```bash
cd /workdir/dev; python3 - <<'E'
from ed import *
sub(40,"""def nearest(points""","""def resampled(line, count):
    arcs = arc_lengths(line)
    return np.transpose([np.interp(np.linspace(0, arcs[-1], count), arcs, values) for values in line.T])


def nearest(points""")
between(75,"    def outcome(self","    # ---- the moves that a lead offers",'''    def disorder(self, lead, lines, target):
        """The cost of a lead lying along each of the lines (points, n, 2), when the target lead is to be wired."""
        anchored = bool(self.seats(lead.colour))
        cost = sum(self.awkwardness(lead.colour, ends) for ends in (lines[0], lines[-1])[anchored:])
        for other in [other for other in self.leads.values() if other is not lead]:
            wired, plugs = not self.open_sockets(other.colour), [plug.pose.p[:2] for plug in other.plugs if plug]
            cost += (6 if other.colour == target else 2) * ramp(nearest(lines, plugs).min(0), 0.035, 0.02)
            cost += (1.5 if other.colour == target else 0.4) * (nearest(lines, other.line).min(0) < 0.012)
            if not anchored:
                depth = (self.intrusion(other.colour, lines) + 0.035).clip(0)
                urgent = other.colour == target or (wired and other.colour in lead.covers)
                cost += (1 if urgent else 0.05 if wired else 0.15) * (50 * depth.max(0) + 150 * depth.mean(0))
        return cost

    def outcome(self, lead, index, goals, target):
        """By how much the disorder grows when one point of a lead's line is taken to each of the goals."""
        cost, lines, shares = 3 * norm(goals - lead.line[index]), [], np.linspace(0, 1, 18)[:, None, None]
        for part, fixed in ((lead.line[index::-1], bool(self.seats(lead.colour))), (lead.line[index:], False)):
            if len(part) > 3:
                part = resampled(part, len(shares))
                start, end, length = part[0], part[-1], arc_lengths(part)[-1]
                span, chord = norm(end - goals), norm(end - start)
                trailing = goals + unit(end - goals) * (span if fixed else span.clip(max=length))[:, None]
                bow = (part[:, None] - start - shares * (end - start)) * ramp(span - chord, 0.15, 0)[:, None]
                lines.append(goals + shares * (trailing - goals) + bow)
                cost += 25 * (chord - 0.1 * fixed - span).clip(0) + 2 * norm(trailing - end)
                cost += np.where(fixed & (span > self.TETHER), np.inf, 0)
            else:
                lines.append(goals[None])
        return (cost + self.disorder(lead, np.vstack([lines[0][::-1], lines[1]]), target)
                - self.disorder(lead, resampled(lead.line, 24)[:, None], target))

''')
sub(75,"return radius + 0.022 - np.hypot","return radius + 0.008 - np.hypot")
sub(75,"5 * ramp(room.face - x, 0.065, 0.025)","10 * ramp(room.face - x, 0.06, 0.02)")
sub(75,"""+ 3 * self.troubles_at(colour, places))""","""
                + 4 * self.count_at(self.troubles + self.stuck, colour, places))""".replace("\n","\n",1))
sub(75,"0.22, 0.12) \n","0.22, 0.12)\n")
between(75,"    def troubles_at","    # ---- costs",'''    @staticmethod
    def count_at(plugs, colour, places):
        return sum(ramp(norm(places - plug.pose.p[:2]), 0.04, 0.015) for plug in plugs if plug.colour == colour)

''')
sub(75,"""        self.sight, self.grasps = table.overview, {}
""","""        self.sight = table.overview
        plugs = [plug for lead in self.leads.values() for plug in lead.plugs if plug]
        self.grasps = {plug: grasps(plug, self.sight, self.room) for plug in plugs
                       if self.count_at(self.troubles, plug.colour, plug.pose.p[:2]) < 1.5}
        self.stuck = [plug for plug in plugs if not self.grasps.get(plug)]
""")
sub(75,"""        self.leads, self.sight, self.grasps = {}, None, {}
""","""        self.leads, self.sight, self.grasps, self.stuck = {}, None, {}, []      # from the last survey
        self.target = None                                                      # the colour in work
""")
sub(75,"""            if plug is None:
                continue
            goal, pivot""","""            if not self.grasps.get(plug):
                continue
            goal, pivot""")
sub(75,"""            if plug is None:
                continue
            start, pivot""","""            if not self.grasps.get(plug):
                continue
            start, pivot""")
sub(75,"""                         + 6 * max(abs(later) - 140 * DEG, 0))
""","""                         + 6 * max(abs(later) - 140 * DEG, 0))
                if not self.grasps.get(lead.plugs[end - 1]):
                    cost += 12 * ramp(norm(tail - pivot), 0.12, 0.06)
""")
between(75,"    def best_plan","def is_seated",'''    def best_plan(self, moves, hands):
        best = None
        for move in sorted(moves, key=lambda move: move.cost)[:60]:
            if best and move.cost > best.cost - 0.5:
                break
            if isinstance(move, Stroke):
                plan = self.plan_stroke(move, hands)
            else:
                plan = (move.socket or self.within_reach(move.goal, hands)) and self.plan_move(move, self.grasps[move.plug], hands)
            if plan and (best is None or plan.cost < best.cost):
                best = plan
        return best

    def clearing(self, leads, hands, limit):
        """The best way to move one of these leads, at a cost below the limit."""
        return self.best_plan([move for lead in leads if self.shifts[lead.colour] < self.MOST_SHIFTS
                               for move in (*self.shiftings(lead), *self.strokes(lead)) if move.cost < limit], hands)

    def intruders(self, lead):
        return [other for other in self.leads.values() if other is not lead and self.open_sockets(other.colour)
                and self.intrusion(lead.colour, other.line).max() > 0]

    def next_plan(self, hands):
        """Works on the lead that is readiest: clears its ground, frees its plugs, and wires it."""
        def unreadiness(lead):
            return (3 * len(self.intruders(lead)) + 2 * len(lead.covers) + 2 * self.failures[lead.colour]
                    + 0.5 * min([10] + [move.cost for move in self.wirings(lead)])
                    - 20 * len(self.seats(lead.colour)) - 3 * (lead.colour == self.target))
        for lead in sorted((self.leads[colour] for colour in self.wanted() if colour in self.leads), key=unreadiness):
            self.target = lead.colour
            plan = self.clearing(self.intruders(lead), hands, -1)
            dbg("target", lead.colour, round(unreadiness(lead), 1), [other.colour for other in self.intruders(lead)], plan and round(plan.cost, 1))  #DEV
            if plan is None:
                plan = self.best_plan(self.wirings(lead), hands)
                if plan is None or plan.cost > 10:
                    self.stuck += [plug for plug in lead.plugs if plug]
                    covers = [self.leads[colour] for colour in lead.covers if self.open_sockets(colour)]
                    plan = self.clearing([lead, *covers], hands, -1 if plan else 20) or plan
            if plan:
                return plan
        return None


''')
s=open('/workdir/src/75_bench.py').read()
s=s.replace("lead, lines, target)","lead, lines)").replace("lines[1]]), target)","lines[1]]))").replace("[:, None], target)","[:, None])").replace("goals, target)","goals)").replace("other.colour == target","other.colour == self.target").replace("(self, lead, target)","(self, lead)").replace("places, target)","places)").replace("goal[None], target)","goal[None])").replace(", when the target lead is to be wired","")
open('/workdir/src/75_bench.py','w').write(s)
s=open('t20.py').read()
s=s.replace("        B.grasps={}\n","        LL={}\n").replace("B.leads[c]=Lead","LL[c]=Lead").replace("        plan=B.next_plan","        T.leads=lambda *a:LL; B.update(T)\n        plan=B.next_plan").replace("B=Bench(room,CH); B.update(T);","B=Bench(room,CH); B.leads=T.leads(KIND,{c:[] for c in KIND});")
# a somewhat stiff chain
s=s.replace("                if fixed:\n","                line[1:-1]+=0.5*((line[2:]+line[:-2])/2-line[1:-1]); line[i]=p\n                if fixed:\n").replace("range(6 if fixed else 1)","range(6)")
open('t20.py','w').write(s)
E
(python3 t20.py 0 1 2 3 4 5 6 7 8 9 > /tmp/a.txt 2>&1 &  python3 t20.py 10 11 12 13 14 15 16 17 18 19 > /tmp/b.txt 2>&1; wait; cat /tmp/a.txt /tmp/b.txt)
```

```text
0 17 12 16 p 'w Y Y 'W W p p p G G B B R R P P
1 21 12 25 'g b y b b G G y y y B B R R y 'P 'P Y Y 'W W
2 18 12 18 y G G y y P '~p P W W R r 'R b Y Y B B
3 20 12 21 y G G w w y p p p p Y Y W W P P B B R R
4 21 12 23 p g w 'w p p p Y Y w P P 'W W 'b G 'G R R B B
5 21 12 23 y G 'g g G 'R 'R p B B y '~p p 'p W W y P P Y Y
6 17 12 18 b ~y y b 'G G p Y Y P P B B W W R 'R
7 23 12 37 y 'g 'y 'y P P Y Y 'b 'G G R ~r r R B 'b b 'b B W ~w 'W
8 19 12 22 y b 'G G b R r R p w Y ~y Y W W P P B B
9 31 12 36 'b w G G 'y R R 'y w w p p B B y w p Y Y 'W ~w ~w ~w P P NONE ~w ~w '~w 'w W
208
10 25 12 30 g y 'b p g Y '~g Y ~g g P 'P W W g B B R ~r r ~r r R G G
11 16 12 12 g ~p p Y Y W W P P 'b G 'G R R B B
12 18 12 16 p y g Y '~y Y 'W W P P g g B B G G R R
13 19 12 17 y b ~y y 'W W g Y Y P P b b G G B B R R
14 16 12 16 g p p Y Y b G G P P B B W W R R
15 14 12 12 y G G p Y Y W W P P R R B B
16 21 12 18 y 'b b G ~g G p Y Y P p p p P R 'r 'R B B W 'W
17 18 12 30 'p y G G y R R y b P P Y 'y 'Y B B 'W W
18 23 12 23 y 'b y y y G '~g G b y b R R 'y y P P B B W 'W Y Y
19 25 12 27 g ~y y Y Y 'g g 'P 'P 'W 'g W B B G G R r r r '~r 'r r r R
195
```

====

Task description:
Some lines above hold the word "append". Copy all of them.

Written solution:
                lines.append(goals + shares * (trailing - goals) + bow)
                lines.append(goals[None])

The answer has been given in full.